- Born: April 19, 1922 Reykjavík, Iceland
- Died: July 5, 2006 (aged 84) Reykjavík, Iceland
- Occupations: Writer, poet, scholar, educator
- Awards: Order of the Falcon

Academic background
- Alma mater: University of Iceland (BA); University of Oxford (PhD);
- Doctoral advisor: Gabriel Turville-Petre

Academic work
- Discipline: Icelandic studies
- Sub-discipline: Icelandic literature; Women's studies; History of medicine;

= Guðrún P. Helgadóttir =

Icelandic writer (1922–2006)

Guðrún P. Helgadóttir (April 19, 1922 – July 5, 2006) was an Icelandic writer, poet, scholar, and educator, renowned for her pioneering work in Icelandic literature, women's studies, and the history of medicine. Guðrún had a significant career in education, notably serving as the principal of Kvennaskólinn í Reykjavík, the first secondary school for women in Iceland.

==Biography==
===Early life and education===
Guðrún P. Helgadóttir was born on April 19, 1922, in Reykjavík, Iceland, to Dr. Helgi Ingvarsson, a medical doctor, and Guðrún Lárusdóttir. She developed an interest in literature and scholarship early on. Guðrún graduated from Menntaskólinn í Reykjavík (Reykjavík Junior College) in 1941, and later completed her studies at the Icelandic College of Education in 1945. She pursued majors in Icelandic and English at the University of Iceland, earning a Bachelor of Arts degree in 1949.

Guðrún continued her education at Oxford University, where she earned a PhD in 1968. Her doctoral research, supervised by Professor Gabriel Turville-Petre, focused on The Saga of Hrafn Sveinbjarnarson, a medieval Icelandic text. This research was later published by Clarendon Press in 1987.

===Career===
Guðrún’s professional career was marked by her roles as both an educator and a scholar. She began teaching Icelandic at various schools in Iceland and became the principal of Kvennaskólinn í Reykjavík in 1961, a position she held for many years. The school, established in 1874, was the first secondary school in Iceland for women, and under Guðrún’s leadership, it became an important institution for women’s education in Iceland. Her tenure as principal was characterized by an emphasis on academic rigor, particularly in Icelandic literature and the arts. She was regarded as an outstanding teacher of Icelandic and literature and leader in education.

Alongside her teaching role, Guðrún was active in scholarly research. She became known for her contributions to the study of women’s literature, particularly her work on the role of female poets in Icelandic literary history. Her research examined the contributions of female poets from the 9th to the 19th century, an area that had not been widely explored in earlier Icelandic literary scholarship. One of her key works was a biography of Júlíana Jónsdóttir, one of Iceland’s early female poets, which contributed to a broader recognition of women’s roles in Icelandic literary culture.

Guðrún’s academic interests also included the history of medicine in medieval Iceland. Her doctoral research on The Saga of Hrafn Sveinbjarnarson explored the intersection of medicine and Icelandic sagas, focusing on Hrafn, a chieftain and healer. This work marked the beginning of her exploration into medieval medical practices. Later, she expanded her research in this field, writing about the history of medicine in Iceland and the broader Nordic region, including biographical studies of her medical doctor father, Dr. Helgi Ingvarsson, and her grandfather, who was a homeopath.

In 1982, Guðrún published her own poetry, which reflected themes such as Icelandic identity, the natural landscape, and the role of women in society.
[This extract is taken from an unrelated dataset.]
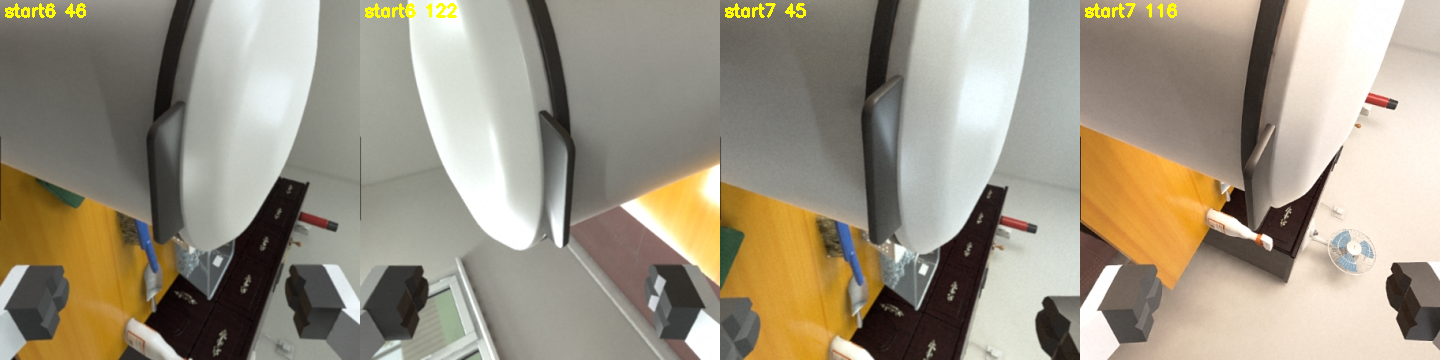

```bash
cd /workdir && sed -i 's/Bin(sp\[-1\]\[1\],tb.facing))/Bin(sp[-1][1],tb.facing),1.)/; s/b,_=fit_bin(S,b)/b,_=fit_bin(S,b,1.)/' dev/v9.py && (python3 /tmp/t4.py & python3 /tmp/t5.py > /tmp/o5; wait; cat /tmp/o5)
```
===Final years, death, and legacy===
After retiring from her role as principal of Kvennaskólinn í Reykjavík, Guðrún remained engaged in cultural and academic activities. She served as president of the Women’s Alliance of Reykjavík. She also contributed to the National Hospital of Iceland (Landspítali) through her work with its memorial fund. Guðrún was a founding member of the Delta Kappa Gamma Society in Iceland in 1975, an international organization for women educators.

Guðrún died on July 5, 2006, at the age of 84.

==Honours==
Throughout her career, Guðrún was recognized for her contributions to Icelandic scholarship and culture. She was awarded the Knight’s Cross of the Order of the Falcon in 1964, the Commander’s Cross in 1971, and the Commander’s Cross with Star in 1989. These honors were presented by the president of Iceland in recognition of her work in education, literature, and cultural service.